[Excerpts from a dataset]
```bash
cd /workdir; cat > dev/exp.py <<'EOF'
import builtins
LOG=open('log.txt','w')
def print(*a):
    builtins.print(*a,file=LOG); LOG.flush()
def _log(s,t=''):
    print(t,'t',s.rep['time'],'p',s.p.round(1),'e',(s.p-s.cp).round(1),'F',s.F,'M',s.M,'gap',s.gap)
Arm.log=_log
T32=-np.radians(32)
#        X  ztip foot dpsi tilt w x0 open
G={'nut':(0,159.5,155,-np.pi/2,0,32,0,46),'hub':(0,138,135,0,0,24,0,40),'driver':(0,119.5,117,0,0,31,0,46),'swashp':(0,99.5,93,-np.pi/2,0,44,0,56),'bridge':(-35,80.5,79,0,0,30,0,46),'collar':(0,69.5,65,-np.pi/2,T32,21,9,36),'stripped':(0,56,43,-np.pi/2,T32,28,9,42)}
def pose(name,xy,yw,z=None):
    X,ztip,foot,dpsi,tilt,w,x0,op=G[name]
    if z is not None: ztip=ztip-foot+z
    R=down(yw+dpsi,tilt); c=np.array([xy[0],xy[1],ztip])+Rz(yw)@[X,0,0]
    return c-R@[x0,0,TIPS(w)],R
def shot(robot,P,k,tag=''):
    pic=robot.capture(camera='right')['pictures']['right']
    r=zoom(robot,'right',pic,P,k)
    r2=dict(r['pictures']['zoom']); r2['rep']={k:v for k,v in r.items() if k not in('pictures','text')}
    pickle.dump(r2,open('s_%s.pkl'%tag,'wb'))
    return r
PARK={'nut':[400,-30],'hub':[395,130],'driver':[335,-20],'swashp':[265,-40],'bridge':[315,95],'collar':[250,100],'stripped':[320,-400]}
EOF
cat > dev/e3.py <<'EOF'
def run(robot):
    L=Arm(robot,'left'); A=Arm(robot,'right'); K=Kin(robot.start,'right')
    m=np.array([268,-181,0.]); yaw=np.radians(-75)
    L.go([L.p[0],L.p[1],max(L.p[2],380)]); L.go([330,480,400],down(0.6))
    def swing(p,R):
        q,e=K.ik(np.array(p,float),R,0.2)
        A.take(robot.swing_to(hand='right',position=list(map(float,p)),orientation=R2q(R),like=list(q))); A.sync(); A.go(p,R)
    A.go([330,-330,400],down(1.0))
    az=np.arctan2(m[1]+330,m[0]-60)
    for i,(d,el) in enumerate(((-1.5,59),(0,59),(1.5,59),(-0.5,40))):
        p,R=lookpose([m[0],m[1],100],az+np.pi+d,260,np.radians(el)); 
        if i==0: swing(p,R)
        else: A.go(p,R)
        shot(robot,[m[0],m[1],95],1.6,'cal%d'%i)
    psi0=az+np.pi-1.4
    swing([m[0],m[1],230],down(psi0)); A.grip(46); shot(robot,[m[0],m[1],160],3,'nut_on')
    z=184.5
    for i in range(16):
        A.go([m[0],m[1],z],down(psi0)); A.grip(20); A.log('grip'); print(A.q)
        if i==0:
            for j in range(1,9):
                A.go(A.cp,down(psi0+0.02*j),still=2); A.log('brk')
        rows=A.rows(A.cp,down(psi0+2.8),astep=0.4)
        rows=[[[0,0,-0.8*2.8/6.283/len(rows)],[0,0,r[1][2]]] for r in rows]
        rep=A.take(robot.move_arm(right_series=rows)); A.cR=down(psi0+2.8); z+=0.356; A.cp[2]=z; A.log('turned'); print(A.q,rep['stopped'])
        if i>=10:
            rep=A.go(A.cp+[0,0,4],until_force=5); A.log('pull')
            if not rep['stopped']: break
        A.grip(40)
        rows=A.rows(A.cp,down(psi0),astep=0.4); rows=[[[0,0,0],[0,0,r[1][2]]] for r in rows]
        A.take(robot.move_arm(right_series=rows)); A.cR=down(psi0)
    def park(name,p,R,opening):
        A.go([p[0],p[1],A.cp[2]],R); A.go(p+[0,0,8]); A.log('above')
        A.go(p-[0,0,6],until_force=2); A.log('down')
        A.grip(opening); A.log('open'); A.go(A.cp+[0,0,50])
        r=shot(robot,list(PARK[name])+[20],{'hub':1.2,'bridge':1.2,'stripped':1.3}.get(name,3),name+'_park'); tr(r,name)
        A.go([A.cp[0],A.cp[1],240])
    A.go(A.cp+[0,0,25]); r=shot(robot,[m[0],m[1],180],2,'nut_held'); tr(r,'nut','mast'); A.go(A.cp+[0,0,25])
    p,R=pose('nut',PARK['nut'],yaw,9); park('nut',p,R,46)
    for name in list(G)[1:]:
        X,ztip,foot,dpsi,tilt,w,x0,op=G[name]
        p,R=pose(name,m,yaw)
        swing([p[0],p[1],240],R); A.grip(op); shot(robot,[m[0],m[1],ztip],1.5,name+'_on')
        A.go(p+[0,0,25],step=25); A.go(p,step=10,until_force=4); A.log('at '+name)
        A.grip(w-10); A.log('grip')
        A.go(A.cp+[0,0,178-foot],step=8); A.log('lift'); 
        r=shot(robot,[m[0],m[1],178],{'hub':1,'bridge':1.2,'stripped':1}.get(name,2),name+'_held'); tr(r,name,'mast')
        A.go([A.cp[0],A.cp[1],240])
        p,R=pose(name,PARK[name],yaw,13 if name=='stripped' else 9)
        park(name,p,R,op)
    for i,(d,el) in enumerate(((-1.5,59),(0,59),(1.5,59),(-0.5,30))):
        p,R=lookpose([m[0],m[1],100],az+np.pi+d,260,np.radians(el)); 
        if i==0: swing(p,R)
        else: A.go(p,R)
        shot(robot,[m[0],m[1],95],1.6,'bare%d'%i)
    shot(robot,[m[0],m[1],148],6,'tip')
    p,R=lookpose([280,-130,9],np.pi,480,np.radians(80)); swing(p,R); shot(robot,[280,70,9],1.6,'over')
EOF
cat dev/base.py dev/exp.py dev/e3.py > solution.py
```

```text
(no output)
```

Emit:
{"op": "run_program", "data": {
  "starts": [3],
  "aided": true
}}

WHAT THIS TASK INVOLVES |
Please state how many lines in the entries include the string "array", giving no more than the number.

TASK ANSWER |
3